Everything Padmé stands for, her very way of life and her very way of doing things, no longer exist at the end of RotS. She was becoming increasingly static and helpless during the movie because her way of doing things no longer works as the Republic becomes mired in cruelty and corruption, she cannot do anything but set foundations for an eventual rebellion and hope that a spark of hope survives. She can no longer survive in this new system, and it is in her nature to rather die than compromise herself in order to work within it. In a symbolic way, she quite literally cannot survive if she has to exist within it. She IS Liberty, and it would be a paradox if she survived. She dies and their children - another thing Anakin is fighting to protect, like many people who are "defending freedom" "for the children!!1!" - are made orphans, left to their own devices, forced to fight and rebuild things from scratch because she can no longer nurture them or protect them. This is a political metaphor y'all.

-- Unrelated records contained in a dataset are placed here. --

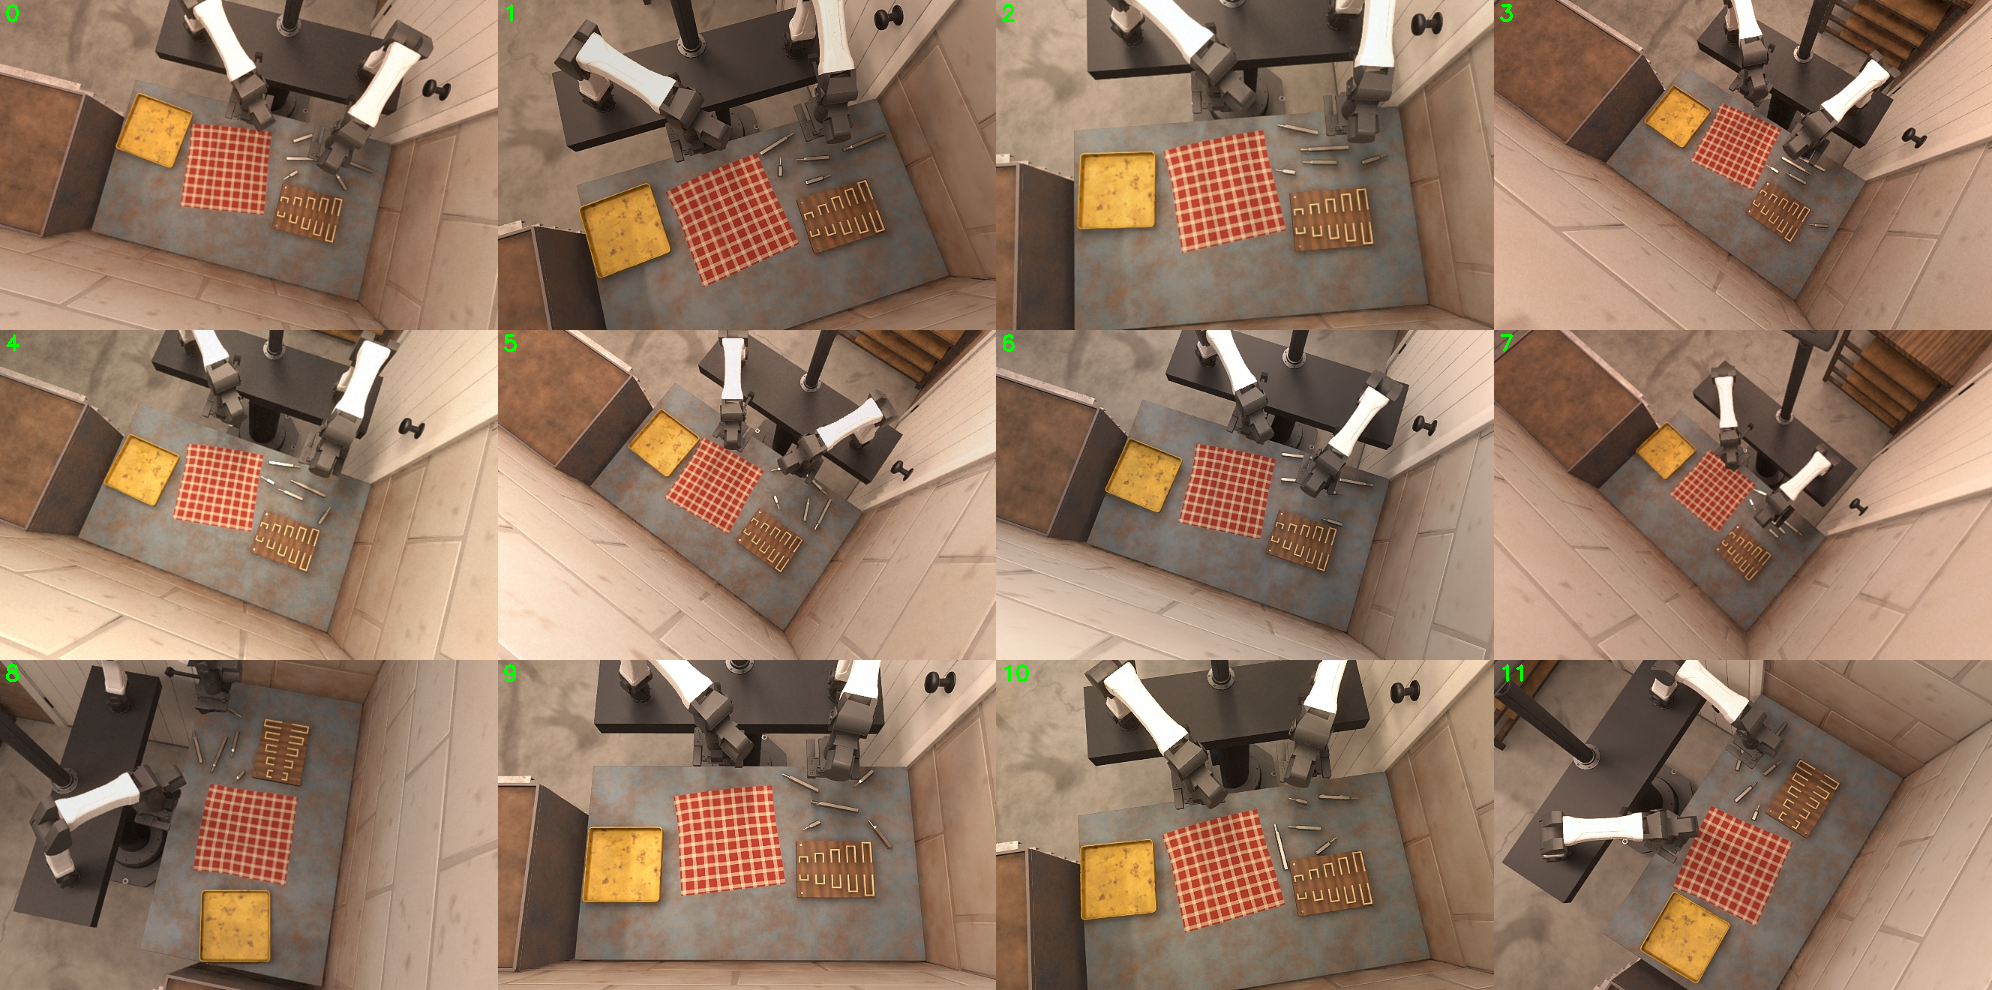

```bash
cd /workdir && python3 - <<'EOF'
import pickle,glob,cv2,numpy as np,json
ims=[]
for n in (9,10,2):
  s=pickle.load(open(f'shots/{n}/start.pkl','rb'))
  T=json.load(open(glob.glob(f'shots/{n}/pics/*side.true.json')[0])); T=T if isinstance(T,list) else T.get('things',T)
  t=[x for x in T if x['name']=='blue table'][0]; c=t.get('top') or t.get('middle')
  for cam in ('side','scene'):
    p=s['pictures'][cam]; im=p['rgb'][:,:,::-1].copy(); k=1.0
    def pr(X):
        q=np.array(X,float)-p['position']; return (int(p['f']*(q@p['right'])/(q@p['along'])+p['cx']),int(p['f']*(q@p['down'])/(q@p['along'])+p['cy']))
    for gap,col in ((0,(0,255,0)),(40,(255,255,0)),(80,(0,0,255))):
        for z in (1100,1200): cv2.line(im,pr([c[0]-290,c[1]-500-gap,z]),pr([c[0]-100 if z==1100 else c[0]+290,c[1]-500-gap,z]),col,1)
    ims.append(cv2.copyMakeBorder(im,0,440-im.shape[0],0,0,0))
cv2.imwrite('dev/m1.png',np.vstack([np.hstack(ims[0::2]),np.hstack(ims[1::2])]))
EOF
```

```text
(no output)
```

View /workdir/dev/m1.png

And in this reading, even Shmi's death ends up working better if you squint? Because even though Anakin's anger over her death stems from clear injustice and is fundamentally righteous, the fear and rage that this creates in him, and his inability to cope with it, is what directly causes him to both fear for Padmé's safety and to eventually smother her due to that fear. And to eventually become what he fears, killing Liberty, depriving himself of liberty in the process by becoming Sidious's blind slave, and literally destroying the future of an entire generation of (Jedi) children.
Now, I'm not saying that this makes a more psychological analysis of Padmé's character invalid or that this is the only role that she plays (for example, while Obi-Wan is the "good father figure" in ANH, he's clearly many different things across all the movies and clearly has an established characterization beyond that, and so does Padmé), but I think looking at it through this particular lens does make the choices made for her character less baffling and more indicative of the larger themes of the prequels.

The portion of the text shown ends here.